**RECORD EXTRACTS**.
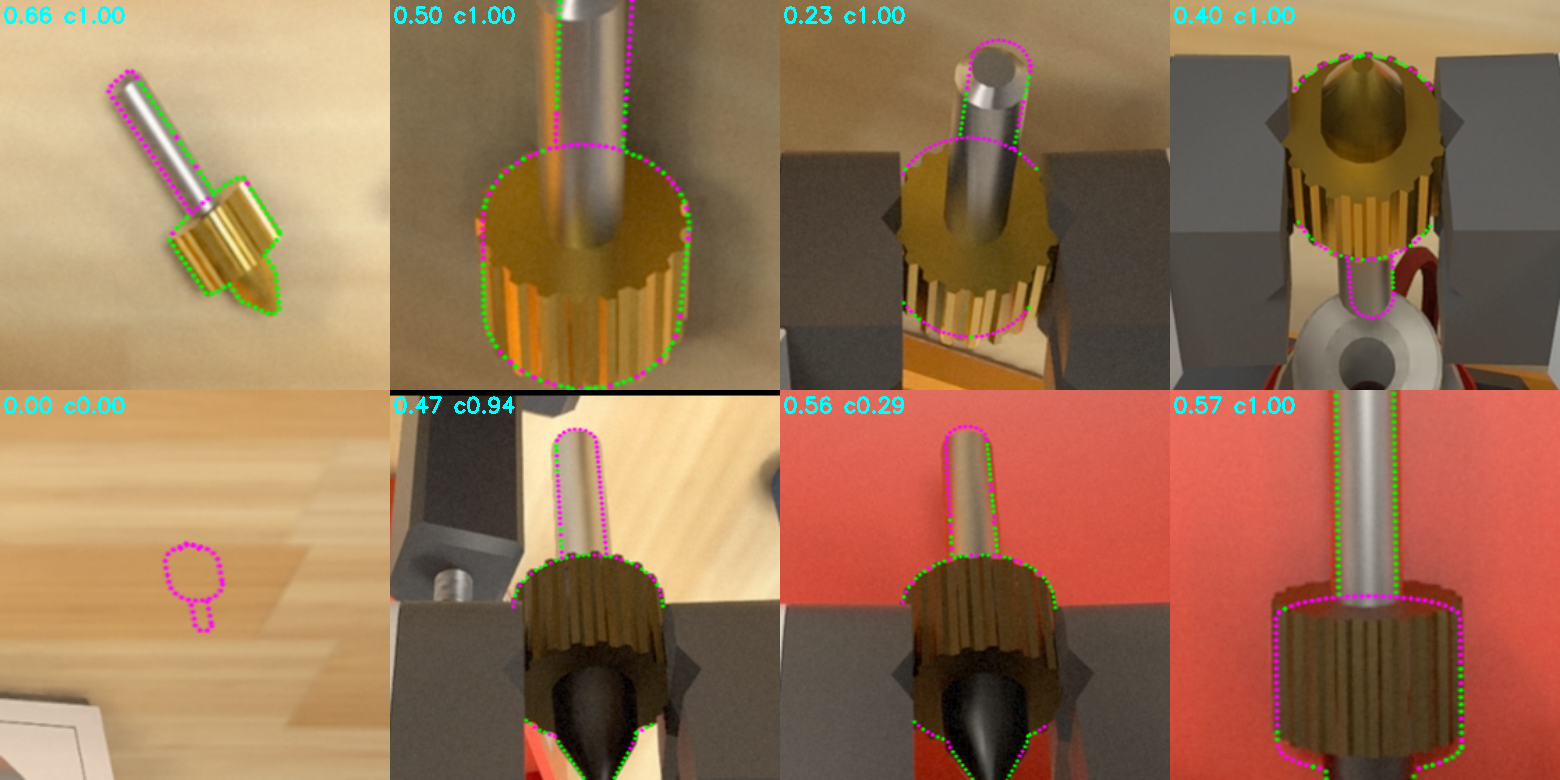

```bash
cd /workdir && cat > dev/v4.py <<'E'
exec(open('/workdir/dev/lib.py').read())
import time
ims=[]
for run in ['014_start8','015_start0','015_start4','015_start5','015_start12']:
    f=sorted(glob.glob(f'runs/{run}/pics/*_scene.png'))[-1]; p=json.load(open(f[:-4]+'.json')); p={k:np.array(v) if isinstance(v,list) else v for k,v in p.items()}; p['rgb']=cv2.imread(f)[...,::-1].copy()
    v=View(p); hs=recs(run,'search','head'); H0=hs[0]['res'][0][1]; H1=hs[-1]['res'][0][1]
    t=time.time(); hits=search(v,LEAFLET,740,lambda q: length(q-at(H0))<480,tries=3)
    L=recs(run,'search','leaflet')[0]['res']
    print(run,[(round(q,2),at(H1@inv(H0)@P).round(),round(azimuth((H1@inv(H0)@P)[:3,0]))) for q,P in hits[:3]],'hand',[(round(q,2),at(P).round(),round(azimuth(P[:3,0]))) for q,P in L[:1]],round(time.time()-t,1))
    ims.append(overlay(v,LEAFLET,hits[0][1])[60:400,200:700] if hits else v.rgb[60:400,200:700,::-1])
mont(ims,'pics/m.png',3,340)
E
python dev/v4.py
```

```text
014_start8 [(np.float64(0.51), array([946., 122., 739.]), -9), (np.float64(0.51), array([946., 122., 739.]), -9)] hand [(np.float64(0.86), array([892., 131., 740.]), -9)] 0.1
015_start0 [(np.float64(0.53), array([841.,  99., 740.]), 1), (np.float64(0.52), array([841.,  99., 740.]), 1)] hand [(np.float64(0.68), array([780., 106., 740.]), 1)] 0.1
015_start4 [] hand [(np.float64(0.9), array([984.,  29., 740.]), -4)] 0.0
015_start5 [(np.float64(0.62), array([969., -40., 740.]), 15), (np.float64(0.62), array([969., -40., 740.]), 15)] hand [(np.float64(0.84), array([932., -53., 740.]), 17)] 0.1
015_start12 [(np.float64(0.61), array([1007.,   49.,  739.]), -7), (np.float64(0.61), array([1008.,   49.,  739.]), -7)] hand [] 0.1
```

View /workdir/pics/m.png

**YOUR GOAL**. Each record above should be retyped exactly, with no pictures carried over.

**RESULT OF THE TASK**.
```bash
cd /workdir && cat > dev/v4.py <<'E'
exec(open('/workdir/dev/lib.py').read())
import time
ims=[]
for run in ['014_start8','015_start0','015_start4','015_start5','015_start12']:
    f=sorted(glob.glob(f'runs/{run}/pics/*_scene.png'))[-1]; p=json.load(open(f[:-4]+'.json')); p={k:np.array(v) if isinstance(v,list) else v for k,v in p.items()}; p['rgb']=cv2.imread(f)[...,::-1].copy()
    v=View(p); hs=recs(run,'search','head'); H0=hs[0]['res'][0][1]; H1=hs[-1]['res'][0][1]
    t=time.time(); hits=search(v,LEAFLET,740,lambda q: length(q-at(H0))<480,tries=3)
    L=recs(run,'search','leaflet')[0]['res']
    print(run,[(round(q,2),at(H1@inv(H0)@P).round(),round(azimuth((H1@inv(H0)@P)[:3,0]))) for q,P in hits[:3]],'hand',[(round(q,2),at(P).round(),round(azimuth(P[:3,0]))) for q,P in L[:1]],round(time.time()-t,1))
    ims.append(overlay(v,LEAFLET,hits[0][1])[60:400,200:700] if hits else v.rgb[60:400,200:700,::-1])
mont(ims,'pics/m.png',3,340)
E
python dev/v4.py
```

```text
014_start8 [(np.float64(0.51), array([946., 122., 739.]), -9), (np.float64(0.51), array([946., 122., 739.]), -9)] hand [(np.float64(0.86), array([892., 131., 740.]), -9)] 0.1
015_start0 [(np.float64(0.53), array([841.,  99., 740.]), 1), (np.float64(0.52), array([841.,  99., 740.]), 1)] hand [(np.float64(0.68), array([780., 106., 740.]), 1)] 0.1
015_start4 [] hand [(np.float64(0.9), array([984.,  29., 740.]), -4)] 0.0
015_start5 [(np.float64(0.62), array([969., -40., 740.]), 15), (np.float64(0.62), array([969., -40., 740.]), 15)] hand [(np.float64(0.84), array([932., -53., 740.]), 17)] 0.1
015_start12 [(np.float64(0.61), array([1007.,   49.,  739.]), -7), (np.float64(0.61), array([1008.,   49.,  739.]), -7)] hand [] 0.1
```

View /workdir/pics/m.png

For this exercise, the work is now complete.